4 marzo, 2024

En la actualidad la competencia que tienen muchas empresas es feroz, a veces son mínimas las diferencias entre los productos ofrecidos en el mercado y a la hora de elegir muchos clientes evalúan el precio, la calidad y la atención sobre todo. Las compañías de telefonía celular también entran en esta competencia a la hora de ofrecer sus servicios, con promociones y descuentos buscan acaparar el máximo de clientes posibles. Pero el comprador y el usuario al tener tanta oferta se ha vuelto un poco más exigente y busca soluciones más rápidas. Cuando las opciones de telefonía eran escasas las empresas no reparaban en mejorar su atención, sabían que los interesados debían sin importar la atención recurrir a sus productos. Largas horas de espera en la línea para realizar consultas y cambios en los planes, la incomodidad de tener que acercarse a una sucursal para resolver problemas simples que podían ser resueltos con un  llamado telefónico. Tal vez la masividad de las consultas dificultaban la correcta atención telefónica al cliente o la poca voluntad por la empresa de mejorar su atención  al tener clientes asegurados, ya sea por no tener mucha competencia o simplemente por saber que los usuarios con propósito de no cambiar el número telefónico seguirían eligiendo a la compañía muy a pesar de las falencias de la misma en materia de atención. Con el propósito de que haya clientes más satisfechos a partir de marzo se puso en vigencia el Reglamento de clientes de los servicios de tecnologías de la información y las comunicaciones. Se trata de normas que buscan mejorar los derechos de los usuarios y obligar de alguna manera que las compañías de telefonía, televisión por cable e internet mejoren la calidad de su servicio en cuanto a atención al cliente y a la rápida solución de conflictos.

Se busca que dichas empresas mejoren en varios aspectos, en cuanto a la información, que sea clara y que se implemente un especie de simulador que les permita a los usuarios saber cuánto deberán pagar por el servicio que desean contratar, con valores claros y dando los valores reales. A cuantos alguna vez nos han ofrecido algún servicio por un valor que nos pareció justo para después llevarse la sorpresa de que ese no era el precio final si no que había que sumar un montón de impuestos que inflaban el precio ya de una manera no muy justa. Por otro lado la protección de los datos personales,  el control de los mensajes de publicidad, que solo serán enviados en caso de que el cliente los requiera y si este recibe mensajes que luego son cobrados la posibilidad de poder hacer un reclamo y de que la empresa deba responder con una solución efectiva al cliente. La facilitación en trámites en los que estos tipos de empresas nunca tienen voluntad de atender que son por ejemplo las bajas de los servicios. Hay muchas líneas de atención al cliente que para vender los productos son rápidas y de buena atención pero para dar de baja una línea o cambiar un producto o un plan no ofrecen soluciones inmediatas, esta ley obliga a las empresas a solucionar una baja en  no más 72 horas.

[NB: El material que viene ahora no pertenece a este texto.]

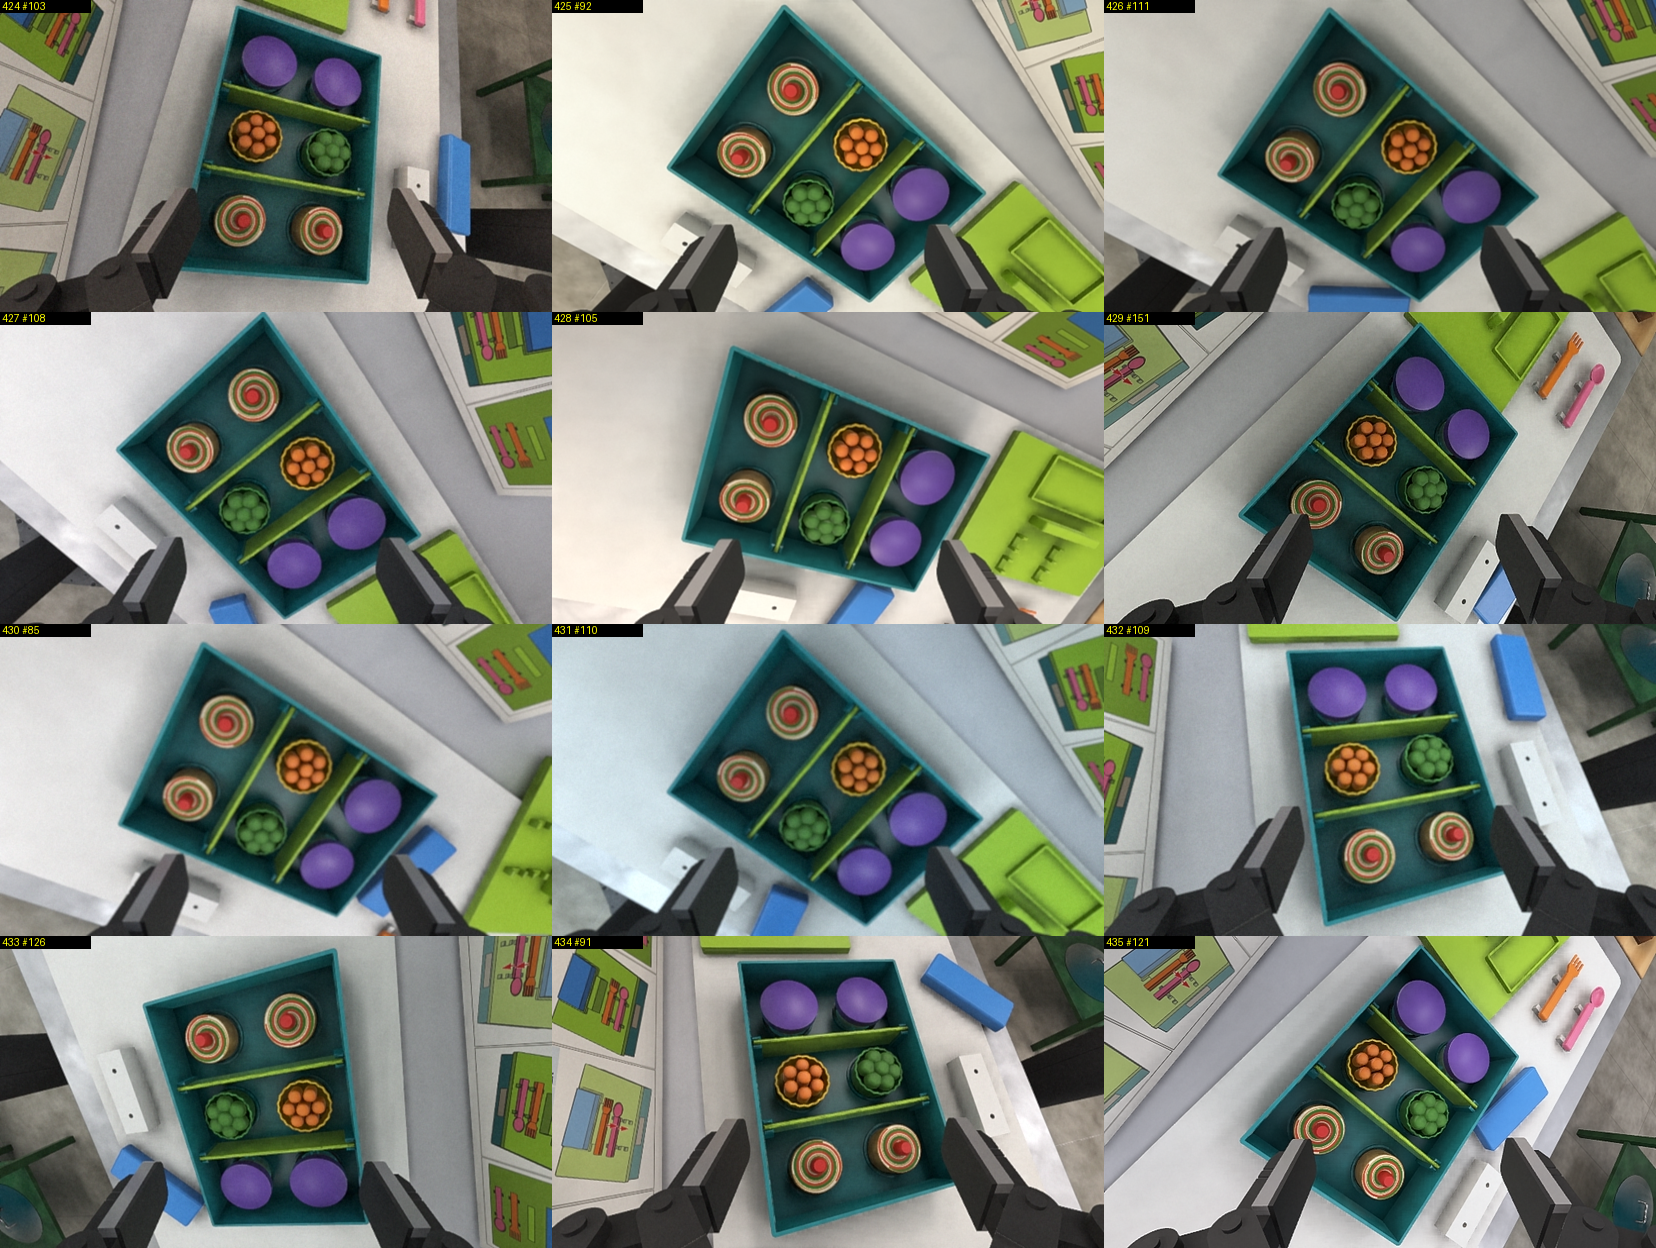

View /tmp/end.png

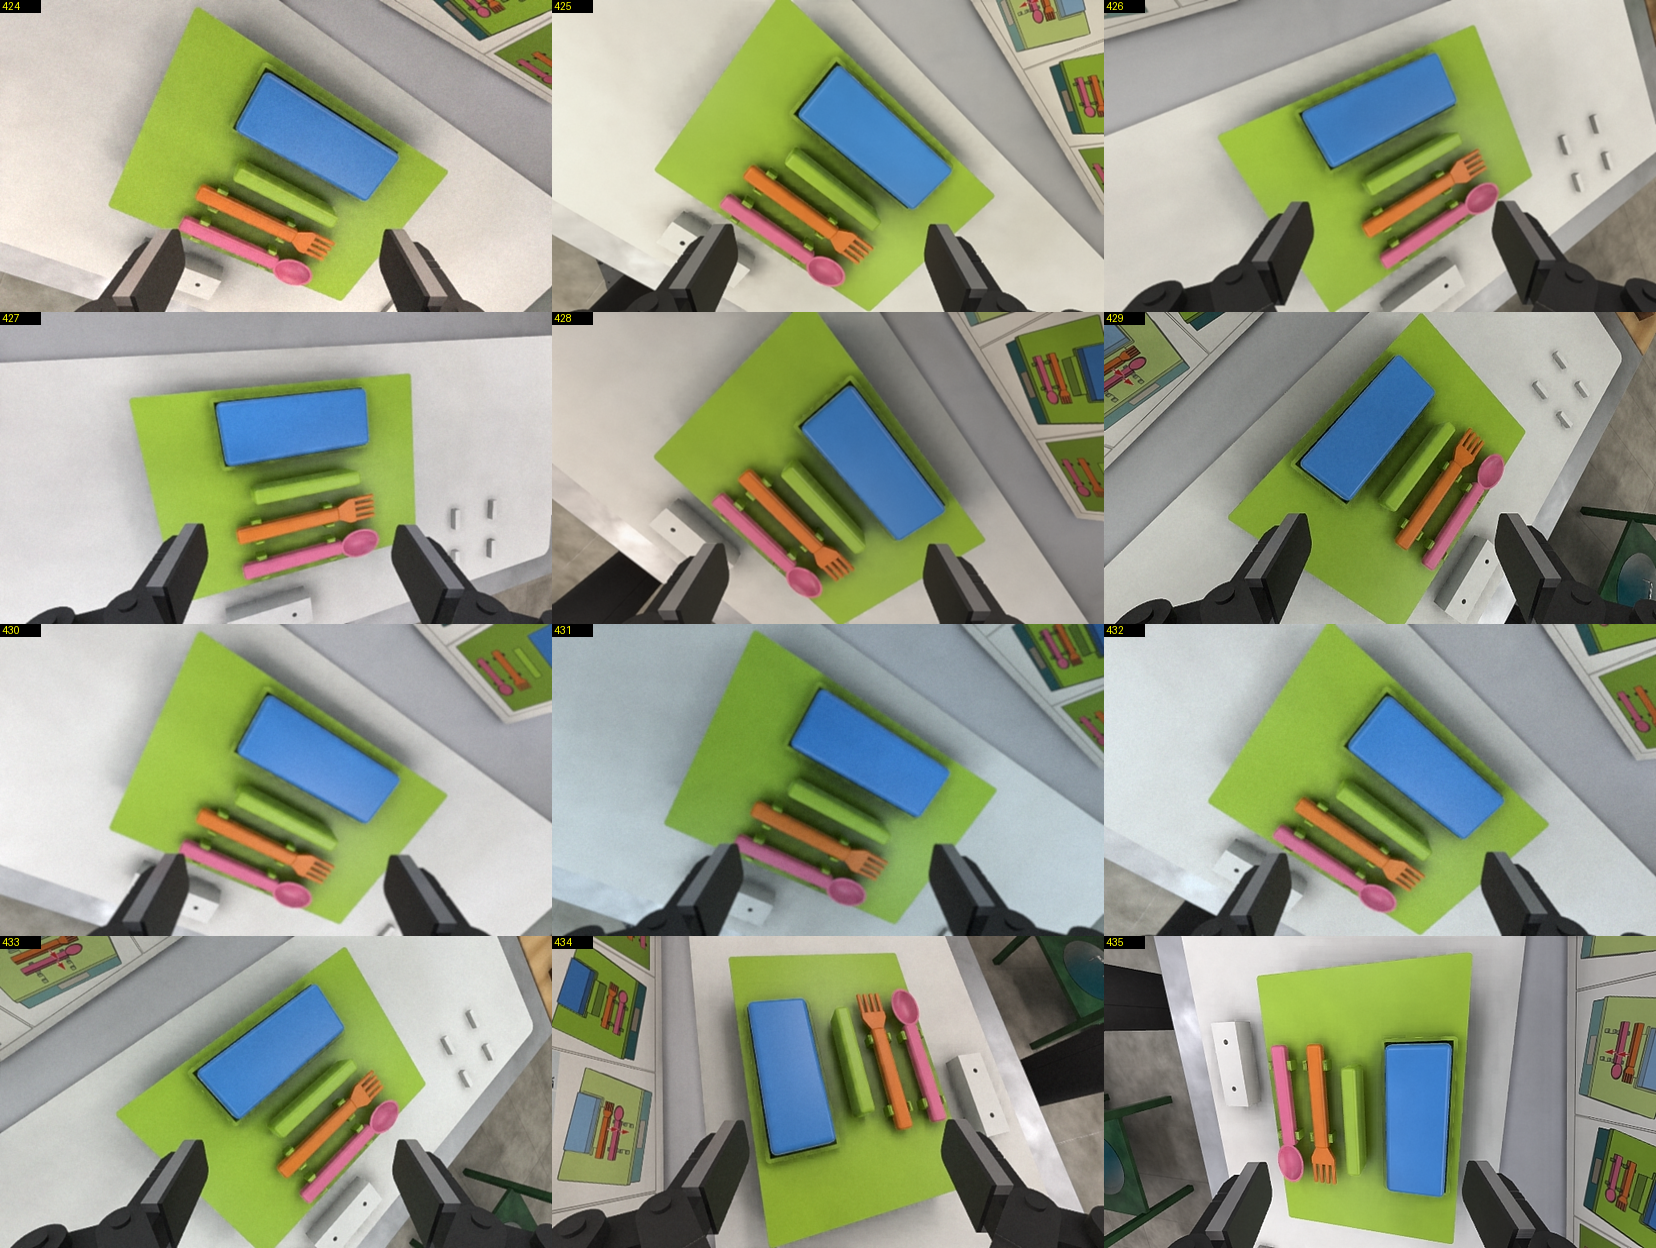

Así como muchos otros puntos importantes, no cobrar recargos por demoras en los pagos si las facturas no llegan a tiempo a los usuarios, mejores garantías y atención técnica para equipos celulares. El derecho de los usuarios de exigir una compensación a la empresa si es que el servicio no es de la calidad que estos prometen en sus publicidades y contratos.

Y uno de los puntos para destacar en cuanto a la atención al cliente es que este mismo disponga de una opción que le permita ser atendido en tiempo real por un operador humano. La empresa debe ofrecer al cliente una constancia del reclamo y la posibilidad de realizar un seguimiento del mismo por la página web de la compañía. La comunicación es fundamental para la rápida resolución de conflictos en materia de atención al cliente, este debe sentir que quien está del otro lado está interesado en ayudarlo y la efectiva atención hace que el cliente se sienta satisfecho y siga eligiendo determinado servicio o producto.

Las prestadoras de estos servicios se han mostrado a favor de esta ley y se han comprometido en mejorar la calidad de sus servicios aunque implique mayor inversión en capacitación y en tecnología. Sabiendo que el beneficio también es para ambas partes.

Citando a Michael Leboeuf, escritor y profesor de negocios norteamericano podríamos decir que un cliente satisfecho es la mejor estrategia de negocios de todas.